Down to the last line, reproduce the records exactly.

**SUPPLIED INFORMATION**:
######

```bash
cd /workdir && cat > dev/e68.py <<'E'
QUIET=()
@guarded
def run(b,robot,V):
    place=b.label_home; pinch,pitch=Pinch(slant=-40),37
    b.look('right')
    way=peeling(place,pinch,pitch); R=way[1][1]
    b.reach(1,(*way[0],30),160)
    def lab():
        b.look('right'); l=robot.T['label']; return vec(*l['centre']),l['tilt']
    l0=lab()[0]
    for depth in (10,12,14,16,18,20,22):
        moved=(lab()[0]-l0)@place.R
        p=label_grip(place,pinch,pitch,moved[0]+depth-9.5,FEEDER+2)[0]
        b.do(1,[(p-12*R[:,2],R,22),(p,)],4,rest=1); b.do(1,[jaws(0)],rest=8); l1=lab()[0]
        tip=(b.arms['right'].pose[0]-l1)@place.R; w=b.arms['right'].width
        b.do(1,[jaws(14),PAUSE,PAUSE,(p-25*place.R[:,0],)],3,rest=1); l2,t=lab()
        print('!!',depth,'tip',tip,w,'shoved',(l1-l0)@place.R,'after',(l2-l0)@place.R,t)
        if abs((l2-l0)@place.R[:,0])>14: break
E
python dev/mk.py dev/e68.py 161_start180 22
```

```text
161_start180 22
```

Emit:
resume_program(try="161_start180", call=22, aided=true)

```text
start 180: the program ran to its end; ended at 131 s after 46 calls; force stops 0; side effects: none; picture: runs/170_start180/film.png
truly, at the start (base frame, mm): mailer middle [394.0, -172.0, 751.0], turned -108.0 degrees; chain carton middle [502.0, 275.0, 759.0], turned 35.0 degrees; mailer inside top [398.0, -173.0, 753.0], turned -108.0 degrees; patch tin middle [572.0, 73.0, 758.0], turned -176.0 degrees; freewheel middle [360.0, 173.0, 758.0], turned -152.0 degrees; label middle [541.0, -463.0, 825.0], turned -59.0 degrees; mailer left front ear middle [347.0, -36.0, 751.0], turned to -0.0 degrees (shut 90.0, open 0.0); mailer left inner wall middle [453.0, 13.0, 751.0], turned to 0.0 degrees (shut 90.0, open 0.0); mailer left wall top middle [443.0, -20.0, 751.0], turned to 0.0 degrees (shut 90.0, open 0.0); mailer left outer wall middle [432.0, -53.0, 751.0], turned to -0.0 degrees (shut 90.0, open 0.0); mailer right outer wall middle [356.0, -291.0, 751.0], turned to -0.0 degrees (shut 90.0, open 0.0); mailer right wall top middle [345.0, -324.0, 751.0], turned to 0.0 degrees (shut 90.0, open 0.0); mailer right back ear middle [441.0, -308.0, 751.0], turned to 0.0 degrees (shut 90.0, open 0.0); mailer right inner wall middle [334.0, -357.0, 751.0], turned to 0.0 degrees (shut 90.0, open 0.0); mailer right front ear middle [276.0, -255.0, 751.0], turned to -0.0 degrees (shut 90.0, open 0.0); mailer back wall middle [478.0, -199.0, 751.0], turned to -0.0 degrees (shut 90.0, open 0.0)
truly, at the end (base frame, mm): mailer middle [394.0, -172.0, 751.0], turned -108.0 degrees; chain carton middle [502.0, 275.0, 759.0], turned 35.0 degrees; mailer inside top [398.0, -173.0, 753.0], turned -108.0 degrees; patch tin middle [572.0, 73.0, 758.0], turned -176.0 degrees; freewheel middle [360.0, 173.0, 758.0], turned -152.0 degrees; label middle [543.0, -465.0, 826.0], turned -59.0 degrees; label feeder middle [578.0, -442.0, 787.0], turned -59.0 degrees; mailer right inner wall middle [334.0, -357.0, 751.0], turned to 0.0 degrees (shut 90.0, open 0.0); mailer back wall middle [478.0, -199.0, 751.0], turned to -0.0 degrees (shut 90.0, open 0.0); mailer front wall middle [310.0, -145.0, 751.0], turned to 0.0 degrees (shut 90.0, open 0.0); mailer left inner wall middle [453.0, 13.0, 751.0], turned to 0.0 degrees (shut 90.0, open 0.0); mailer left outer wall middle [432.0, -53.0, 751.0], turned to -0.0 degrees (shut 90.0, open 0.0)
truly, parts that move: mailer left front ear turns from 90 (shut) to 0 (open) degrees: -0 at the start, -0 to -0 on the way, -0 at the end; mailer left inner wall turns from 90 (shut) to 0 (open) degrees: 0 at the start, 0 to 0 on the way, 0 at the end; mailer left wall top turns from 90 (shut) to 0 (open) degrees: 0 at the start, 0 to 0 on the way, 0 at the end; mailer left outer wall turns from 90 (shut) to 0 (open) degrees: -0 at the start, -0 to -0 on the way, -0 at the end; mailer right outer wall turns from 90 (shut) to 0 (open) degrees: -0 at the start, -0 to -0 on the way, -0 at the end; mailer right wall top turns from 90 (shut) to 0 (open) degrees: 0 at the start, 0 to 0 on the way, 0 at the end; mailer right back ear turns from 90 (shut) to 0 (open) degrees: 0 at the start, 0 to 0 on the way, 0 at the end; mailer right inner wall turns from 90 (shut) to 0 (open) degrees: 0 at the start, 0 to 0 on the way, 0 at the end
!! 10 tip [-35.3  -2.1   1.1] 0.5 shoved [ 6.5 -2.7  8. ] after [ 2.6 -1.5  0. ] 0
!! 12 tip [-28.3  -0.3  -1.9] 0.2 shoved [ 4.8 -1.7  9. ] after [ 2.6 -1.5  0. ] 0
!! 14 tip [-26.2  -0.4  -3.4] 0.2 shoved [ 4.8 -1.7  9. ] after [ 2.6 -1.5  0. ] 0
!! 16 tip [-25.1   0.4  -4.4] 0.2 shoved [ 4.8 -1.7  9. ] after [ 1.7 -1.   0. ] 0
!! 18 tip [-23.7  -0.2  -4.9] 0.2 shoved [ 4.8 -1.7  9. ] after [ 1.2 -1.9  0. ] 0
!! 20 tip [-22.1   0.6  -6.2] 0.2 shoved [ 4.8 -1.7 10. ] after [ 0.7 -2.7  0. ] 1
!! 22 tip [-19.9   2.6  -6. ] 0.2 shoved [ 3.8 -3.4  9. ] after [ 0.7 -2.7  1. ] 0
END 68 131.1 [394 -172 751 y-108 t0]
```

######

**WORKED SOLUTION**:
```bash
cd /workdir && cat > dev/e68.py <<'E'
QUIET=()
@guarded
def run(b,robot,V):
    place=b.label_home; pinch,pitch=Pinch(slant=-40),37
    b.look('right')
    way=peeling(place,pinch,pitch); R=way[1][1]
    b.reach(1,(*way[0],30),160)
    def lab():
        b.look('right'); l=robot.T['label']; return vec(*l['centre']),l['tilt']
    l0=lab()[0]
    for depth in (10,12,14,16,18,20,22):
        moved=(lab()[0]-l0)@place.R
        p=label_grip(place,pinch,pitch,moved[0]+depth-9.5,FEEDER+2)[0]
        b.do(1,[(p-12*R[:,2],R,22),(p,)],4,rest=1); b.do(1,[jaws(0)],rest=8); l1=lab()[0]
        tip=(b.arms['right'].pose[0]-l1)@place.R; w=b.arms['right'].width
        b.do(1,[jaws(14),PAUSE,PAUSE,(p-25*place.R[:,0],)],3,rest=1); l2,t=lab()
        print('!!',depth,'tip',tip,w,'shoved',(l1-l0)@place.R,'after',(l2-l0)@place.R,t)
        if abs((l2-l0)@place.R[:,0])>14: break
E
python dev/mk.py dev/e68.py 161_start180 22
```

```text
161_start180 22
```

Emit:
resume_program(try="161_start180", call=22, aided=true)

```text
start 180: the program ran to its end; ended at 131 s after 46 calls; force stops 0; side effects: none; picture: runs/170_start180/film.png
truly, at the start (base frame, mm): mailer middle [394.0, -172.0, 751.0], turned -108.0 degrees; chain carton middle [502.0, 275.0, 759.0], turned 35.0 degrees; mailer inside top [398.0, -173.0, 753.0], turned -108.0 degrees; patch tin middle [572.0, 73.0, 758.0], turned -176.0 degrees; freewheel middle [360.0, 173.0, 758.0], turned -152.0 degrees; label middle [541.0, -463.0, 825.0], turned -59.0 degrees; mailer left front ear middle [347.0, -36.0, 751.0], turned to -0.0 degrees (shut 90.0, open 0.0); mailer left inner wall middle [453.0, 13.0, 751.0], turned to 0.0 degrees (shut 90.0, open 0.0); mailer left wall top middle [443.0, -20.0, 751.0], turned to 0.0 degrees (shut 90.0, open 0.0); mailer left outer wall middle [432.0, -53.0, 751.0], turned to -0.0 degrees (shut 90.0, open 0.0); mailer right outer wall middle [356.0, -291.0, 751.0], turned to -0.0 degrees (shut 90.0, open 0.0); mailer right wall top middle [345.0, -324.0, 751.0], turned to 0.0 degrees (shut 90.0, open 0.0); mailer right back ear middle [441.0, -308.0, 751.0], turned to 0.0 degrees (shut 90.0, open 0.0); mailer right inner wall middle [334.0, -357.0, 751.0], turned to 0.0 degrees (shut 90.0, open 0.0); mailer right front ear middle [276.0, -255.0, 751.0], turned to -0.0 degrees (shut 90.0, open 0.0); mailer back wall middle [478.0, -199.0, 751.0], turned to -0.0 degrees (shut 90.0, open 0.0)
truly, at the end (base frame, mm): mailer middle [394.0, -172.0, 751.0], turned -108.0 degrees; chain carton middle [502.0, 275.0, 759.0], turned 35.0 degrees; mailer inside top [398.0, -173.0, 753.0], turned -108.0 degrees; patch tin middle [572.0, 73.0, 758.0], turned -176.0 degrees; freewheel middle [360.0, 173.0, 758.0], turned -152.0 degrees; label middle [543.0, -465.0, 826.0], turned -59.0 degrees; label feeder middle [578.0, -442.0, 787.0], turned -59.0 degrees; mailer right inner wall middle [334.0, -357.0, 751.0], turned to 0.0 degrees (shut 90.0, open 0.0); mailer back wall middle [478.0, -199.0, 751.0], turned to -0.0 degrees (shut 90.0, open 0.0); mailer front wall middle [310.0, -145.0, 751.0], turned to 0.0 degrees (shut 90.0, open 0.0); mailer left inner wall middle [453.0, 13.0, 751.0], turned to 0.0 degrees (shut 90.0, open 0.0); mailer left outer wall middle [432.0, -53.0, 751.0], turned to -0.0 degrees (shut 90.0, open 0.0)
truly, parts that move: mailer left front ear turns from 90 (shut) to 0 (open) degrees: -0 at the start, -0 to -0 on the way, -0 at the end; mailer left inner wall turns from 90 (shut) to 0 (open) degrees: 0 at the start, 0 to 0 on the way, 0 at the end; mailer left wall top turns from 90 (shut) to 0 (open) degrees: 0 at the start, 0 to 0 on the way, 0 at the end; mailer left outer wall turns from 90 (shut) to 0 (open) degrees: -0 at the start, -0 to -0 on the way, -0 at the end; mailer right outer wall turns from 90 (shut) to 0 (open) degrees: -0 at the start, -0 to -0 on the way, -0 at the end; mailer right wall top turns from 90 (shut) to 0 (open) degrees: 0 at the start, 0 to 0 on the way, 0 at the end; mailer right back ear turns from 90 (shut) to 0 (open) degrees: 0 at the start, 0 to 0 on the way, 0 at the end; mailer right inner wall turns from 90 (shut) to 0 (open) degrees: 0 at the start, 0 to 0 on the way, 0 at the end
!! 10 tip [-35.3  -2.1   1.1] 0.5 shoved [ 6.5 -2.7  8. ] after [ 2.6 -1.5  0. ] 0
!! 12 tip [-28.3  -0.3  -1.9] 0.2 shoved [ 4.8 -1.7  9. ] after [ 2.6 -1.5  0. ] 0
!! 14 tip [-26.2  -0.4  -3.4] 0.2 shoved [ 4.8 -1.7  9. ] after [ 2.6 -1.5  0. ] 0
!! 16 tip [-25.1   0.4  -4.4] 0.2 shoved [ 4.8 -1.7  9. ] after [ 1.7 -1.   0. ] 0
!! 18 tip [-23.7  -0.2  -4.9] 0.2 shoved [ 4.8 -1.7  9. ] after [ 1.2 -1.9  0. ] 0
!! 20 tip [-22.1   0.6  -6.2] 0.2 shoved [ 4.8 -1.7 10. ] after [ 0.7 -2.7  0. ] 1
!! 22 tip [-19.9   2.6  -6. ] 0.2 shoved [ 3.8 -3.4  9. ] after [ 0.7 -2.7  1. ] 0
END 68 131.1 [394 -172 751 y-108 t0]
```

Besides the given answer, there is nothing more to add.